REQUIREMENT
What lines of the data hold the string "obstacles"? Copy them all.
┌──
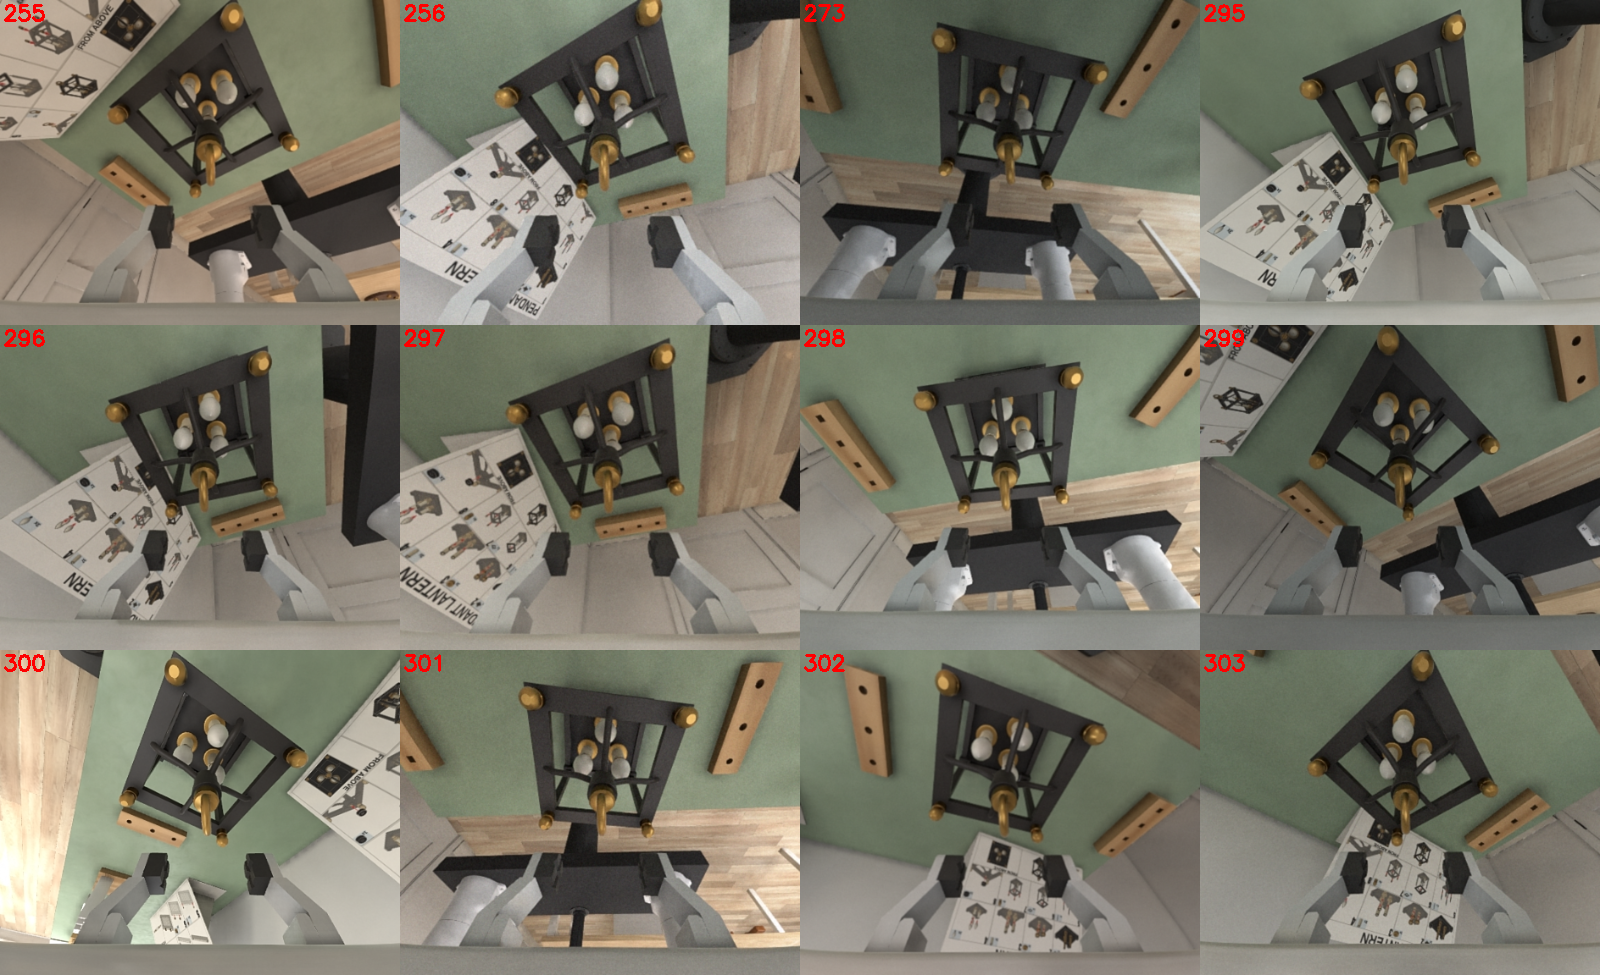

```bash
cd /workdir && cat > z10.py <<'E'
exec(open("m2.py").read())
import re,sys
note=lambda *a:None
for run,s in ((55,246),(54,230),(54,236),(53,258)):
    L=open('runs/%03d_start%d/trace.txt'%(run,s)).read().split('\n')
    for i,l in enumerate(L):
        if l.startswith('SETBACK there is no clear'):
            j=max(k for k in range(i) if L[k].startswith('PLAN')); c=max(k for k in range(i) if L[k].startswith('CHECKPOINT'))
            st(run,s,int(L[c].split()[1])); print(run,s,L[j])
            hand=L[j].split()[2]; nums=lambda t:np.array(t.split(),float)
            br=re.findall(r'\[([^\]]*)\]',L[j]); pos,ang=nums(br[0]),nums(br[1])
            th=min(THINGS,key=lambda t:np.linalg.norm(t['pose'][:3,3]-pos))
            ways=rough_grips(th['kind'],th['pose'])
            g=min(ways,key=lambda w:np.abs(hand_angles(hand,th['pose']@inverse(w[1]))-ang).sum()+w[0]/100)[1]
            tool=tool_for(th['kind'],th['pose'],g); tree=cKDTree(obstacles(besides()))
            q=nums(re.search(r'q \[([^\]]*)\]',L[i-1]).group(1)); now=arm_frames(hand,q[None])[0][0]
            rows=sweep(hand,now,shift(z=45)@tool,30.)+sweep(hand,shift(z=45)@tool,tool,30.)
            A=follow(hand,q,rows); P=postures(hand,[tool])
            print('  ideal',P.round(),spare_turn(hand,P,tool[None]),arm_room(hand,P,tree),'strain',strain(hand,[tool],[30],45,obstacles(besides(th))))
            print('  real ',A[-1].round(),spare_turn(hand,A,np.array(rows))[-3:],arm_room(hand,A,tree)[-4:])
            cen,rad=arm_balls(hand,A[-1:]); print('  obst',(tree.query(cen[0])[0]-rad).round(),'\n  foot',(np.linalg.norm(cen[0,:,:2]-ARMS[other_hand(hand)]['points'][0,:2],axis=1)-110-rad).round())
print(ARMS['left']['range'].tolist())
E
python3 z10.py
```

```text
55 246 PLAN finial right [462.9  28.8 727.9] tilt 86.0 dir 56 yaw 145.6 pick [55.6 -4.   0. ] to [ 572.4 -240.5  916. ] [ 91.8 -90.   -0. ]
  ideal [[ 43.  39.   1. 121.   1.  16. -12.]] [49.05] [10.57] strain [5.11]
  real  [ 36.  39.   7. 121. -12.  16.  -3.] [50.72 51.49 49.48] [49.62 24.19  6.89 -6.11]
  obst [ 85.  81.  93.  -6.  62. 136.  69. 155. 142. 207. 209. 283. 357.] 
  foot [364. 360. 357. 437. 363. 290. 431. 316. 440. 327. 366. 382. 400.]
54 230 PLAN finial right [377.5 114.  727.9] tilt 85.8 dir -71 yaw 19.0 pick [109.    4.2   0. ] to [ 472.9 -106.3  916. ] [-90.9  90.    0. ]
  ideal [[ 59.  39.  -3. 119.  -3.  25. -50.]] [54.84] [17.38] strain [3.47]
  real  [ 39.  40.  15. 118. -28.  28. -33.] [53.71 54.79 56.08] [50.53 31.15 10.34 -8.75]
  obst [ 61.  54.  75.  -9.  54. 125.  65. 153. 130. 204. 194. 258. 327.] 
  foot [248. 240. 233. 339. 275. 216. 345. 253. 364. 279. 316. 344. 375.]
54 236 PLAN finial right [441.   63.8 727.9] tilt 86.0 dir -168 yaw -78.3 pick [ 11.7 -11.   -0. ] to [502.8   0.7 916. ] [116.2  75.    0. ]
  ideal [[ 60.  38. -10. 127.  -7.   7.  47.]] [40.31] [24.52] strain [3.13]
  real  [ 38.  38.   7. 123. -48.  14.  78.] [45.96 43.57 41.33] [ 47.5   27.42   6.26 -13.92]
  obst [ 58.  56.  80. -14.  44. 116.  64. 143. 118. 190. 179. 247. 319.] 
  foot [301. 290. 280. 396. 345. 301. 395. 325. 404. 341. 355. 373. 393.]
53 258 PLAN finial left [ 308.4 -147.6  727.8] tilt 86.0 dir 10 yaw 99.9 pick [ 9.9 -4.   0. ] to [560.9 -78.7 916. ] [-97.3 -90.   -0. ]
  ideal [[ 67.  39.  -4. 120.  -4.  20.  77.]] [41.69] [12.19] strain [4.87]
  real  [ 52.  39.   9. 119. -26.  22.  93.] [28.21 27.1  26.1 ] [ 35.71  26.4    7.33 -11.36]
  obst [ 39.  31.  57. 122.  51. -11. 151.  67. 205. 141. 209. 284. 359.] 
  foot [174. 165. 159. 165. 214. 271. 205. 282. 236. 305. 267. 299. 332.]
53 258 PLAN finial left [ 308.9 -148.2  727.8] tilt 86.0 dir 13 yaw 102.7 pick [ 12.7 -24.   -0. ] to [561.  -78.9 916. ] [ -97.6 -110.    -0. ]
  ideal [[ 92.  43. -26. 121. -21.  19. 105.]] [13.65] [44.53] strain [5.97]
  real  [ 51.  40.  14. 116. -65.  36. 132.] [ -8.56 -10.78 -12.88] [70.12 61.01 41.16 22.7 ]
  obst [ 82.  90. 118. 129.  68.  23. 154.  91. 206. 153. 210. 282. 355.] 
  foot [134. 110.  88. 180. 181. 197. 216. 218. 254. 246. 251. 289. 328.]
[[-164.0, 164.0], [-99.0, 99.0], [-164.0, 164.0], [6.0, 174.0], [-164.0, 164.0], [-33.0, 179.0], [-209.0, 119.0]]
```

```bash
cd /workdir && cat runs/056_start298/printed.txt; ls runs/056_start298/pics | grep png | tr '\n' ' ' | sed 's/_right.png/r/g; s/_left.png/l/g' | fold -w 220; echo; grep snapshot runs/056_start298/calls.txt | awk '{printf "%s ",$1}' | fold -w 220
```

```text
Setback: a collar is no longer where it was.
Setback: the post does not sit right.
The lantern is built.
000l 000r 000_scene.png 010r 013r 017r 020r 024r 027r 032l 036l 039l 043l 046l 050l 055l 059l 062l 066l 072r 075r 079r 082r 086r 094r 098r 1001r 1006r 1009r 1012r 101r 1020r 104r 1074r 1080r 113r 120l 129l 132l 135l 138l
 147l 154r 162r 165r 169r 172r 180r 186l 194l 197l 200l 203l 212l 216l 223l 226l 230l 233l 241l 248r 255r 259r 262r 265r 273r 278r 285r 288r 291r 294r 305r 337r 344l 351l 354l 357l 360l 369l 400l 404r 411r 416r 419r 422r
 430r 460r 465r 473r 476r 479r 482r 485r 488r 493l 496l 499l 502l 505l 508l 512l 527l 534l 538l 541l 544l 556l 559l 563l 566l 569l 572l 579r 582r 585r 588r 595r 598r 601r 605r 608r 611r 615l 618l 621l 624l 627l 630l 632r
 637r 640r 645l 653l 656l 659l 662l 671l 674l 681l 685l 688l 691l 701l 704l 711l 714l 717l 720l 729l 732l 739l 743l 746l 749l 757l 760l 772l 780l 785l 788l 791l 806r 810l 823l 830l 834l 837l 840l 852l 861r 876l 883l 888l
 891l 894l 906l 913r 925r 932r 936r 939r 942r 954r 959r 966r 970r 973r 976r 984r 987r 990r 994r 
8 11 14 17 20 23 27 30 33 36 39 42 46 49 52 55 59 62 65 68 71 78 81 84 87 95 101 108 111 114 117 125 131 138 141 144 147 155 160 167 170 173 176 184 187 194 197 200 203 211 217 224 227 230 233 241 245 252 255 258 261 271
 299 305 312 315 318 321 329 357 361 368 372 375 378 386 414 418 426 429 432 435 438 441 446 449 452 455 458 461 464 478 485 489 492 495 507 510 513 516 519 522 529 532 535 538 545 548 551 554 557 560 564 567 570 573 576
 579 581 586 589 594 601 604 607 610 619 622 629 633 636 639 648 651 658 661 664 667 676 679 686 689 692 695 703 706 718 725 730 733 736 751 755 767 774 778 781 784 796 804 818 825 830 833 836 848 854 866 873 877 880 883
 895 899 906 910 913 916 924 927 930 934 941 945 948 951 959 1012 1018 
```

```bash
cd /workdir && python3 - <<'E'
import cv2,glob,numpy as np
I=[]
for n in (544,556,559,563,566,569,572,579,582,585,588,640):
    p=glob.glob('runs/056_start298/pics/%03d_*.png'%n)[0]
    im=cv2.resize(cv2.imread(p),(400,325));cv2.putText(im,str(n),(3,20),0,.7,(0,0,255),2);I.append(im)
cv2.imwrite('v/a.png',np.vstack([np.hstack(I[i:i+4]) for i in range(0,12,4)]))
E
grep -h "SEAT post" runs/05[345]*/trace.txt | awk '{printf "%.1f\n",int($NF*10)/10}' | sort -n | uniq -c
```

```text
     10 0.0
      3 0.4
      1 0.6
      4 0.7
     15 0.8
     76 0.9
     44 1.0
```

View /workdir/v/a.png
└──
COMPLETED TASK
            tool=tool_for(th['kind'],th['pose'],g); tree=cKDTree(obstacles(besides()))
            print('  ideal',P.round(),spare_turn(hand,P,tool[None]),arm_room(hand,P,tree),'strain',strain(hand,[tool],[30],45,obstacles(besides(th))))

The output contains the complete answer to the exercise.